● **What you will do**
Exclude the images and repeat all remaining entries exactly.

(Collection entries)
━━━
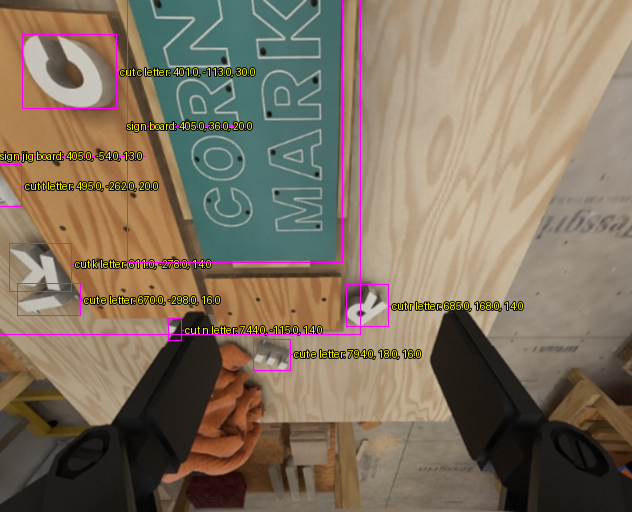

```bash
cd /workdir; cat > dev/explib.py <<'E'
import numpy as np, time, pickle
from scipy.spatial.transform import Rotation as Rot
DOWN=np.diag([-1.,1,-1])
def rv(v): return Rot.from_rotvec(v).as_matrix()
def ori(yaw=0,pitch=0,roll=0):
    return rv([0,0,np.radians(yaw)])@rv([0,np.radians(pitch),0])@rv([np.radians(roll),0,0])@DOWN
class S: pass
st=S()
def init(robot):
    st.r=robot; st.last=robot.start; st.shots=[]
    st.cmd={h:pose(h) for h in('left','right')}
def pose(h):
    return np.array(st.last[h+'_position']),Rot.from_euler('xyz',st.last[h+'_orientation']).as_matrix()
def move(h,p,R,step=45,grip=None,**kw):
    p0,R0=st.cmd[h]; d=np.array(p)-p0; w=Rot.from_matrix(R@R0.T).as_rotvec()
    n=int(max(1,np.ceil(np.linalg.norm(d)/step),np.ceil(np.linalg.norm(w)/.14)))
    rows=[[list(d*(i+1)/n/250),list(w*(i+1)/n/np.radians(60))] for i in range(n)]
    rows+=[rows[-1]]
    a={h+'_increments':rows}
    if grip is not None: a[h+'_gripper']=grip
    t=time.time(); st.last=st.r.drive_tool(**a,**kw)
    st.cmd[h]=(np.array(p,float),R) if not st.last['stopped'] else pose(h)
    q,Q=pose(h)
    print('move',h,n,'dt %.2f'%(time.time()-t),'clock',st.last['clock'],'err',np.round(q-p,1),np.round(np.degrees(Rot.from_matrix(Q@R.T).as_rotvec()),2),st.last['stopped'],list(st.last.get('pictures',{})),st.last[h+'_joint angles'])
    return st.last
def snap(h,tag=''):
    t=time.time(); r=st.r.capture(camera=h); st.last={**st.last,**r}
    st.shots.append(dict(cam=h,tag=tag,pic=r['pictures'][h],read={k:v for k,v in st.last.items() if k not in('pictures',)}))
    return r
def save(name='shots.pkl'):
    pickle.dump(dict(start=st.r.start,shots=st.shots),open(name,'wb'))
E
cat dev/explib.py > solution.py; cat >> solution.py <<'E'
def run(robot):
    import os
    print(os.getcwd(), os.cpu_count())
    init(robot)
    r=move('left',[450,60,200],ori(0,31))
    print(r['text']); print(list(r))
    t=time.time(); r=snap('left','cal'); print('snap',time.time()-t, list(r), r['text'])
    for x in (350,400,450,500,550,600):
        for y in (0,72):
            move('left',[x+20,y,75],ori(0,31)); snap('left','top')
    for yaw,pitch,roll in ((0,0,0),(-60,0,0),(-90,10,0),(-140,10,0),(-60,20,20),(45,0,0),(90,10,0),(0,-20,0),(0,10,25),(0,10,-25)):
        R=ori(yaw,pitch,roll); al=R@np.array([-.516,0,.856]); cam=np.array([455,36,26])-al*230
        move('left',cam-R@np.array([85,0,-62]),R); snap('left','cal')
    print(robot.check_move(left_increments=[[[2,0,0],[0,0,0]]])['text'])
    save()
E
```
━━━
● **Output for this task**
```bash
cd /workdir; cat > dev/explib.py <<'E'
import numpy as np, time, pickle
from scipy.spatial.transform import Rotation as Rot
DOWN=np.diag([-1.,1,-1])
def rv(v): return Rot.from_rotvec(v).as_matrix()
def ori(yaw=0,pitch=0,roll=0):
    return rv([0,0,np.radians(yaw)])@rv([0,np.radians(pitch),0])@rv([np.radians(roll),0,0])@DOWN
class S: pass
st=S()
def init(robot):
    st.r=robot; st.last=robot.start; st.shots=[]
    st.cmd={h:pose(h) for h in('left','right')}
def pose(h):
    return np.array(st.last[h+'_position']),Rot.from_euler('xyz',st.last[h+'_orientation']).as_matrix()
def move(h,p,R,step=45,grip=None,**kw):
    p0,R0=st.cmd[h]; d=np.array(p)-p0; w=Rot.from_matrix(R@R0.T).as_rotvec()
    n=int(max(1,np.ceil(np.linalg.norm(d)/step),np.ceil(np.linalg.norm(w)/.14)))
    rows=[[list(d*(i+1)/n/250),list(w*(i+1)/n/np.radians(60))] for i in range(n)]
    rows+=[rows[-1]]
    a={h+'_increments':rows}
    if grip is not None: a[h+'_gripper']=grip
    t=time.time(); st.last=st.r.drive_tool(**a,**kw)
    st.cmd[h]=(np.array(p,float),R) if not st.last['stopped'] else pose(h)
    q,Q=pose(h)
    print('move',h,n,'dt %.2f'%(time.time()-t),'clock',st.last['clock'],'err',np.round(q-p,1),np.round(np.degrees(Rot.from_matrix(Q@R.T).as_rotvec()),2),st.last['stopped'],list(st.last.get('pictures',{})),st.last[h+'_joint angles'])
    return st.last
def snap(h,tag=''):
    t=time.time(); r=st.r.capture(camera=h); st.last={**st.last,**r}
    st.shots.append(dict(cam=h,tag=tag,pic=r['pictures'][h],read={k:v for k,v in st.last.items() if k not in('pictures',)}))
    return r
def save(name='shots.pkl'):
    pickle.dump(dict(start=st.r.start,shots=st.shots),open(name,'wb'))
E
cat dev/explib.py > solution.py; cat >> solution.py <<'E'
def run(robot):
    import os
    print(os.getcwd(), os.cpu_count())
    init(robot)
    r=move('left',[450,60,200],ori(0,31))
    print(r['text']); print(list(r))
    t=time.time(); r=snap('left','cal'); print('snap',time.time()-t, list(r), r['text'])
    for x in (350,400,450,500,550,600):
        for y in (0,72):
            move('left',[x+20,y,75],ori(0,31)); snap('left','top')
    for yaw,pitch,roll in ((0,0,0),(-60,0,0),(-90,10,0),(-140,10,0),(-60,20,20),(45,0,0),(90,10,0),(0,-20,0),(0,10,25),(0,10,-25)):
        R=ori(yaw,pitch,roll); al=R@np.array([-.516,0,.856]); cam=np.array([455,36,26])-al*230
        move('left',cam-R@np.array([85,0,-62]),R); snap('left','cal')
    print(robot.check_move(left_increments=[[[2,0,0],[0,0,0]]])['text'])
    save()
E
```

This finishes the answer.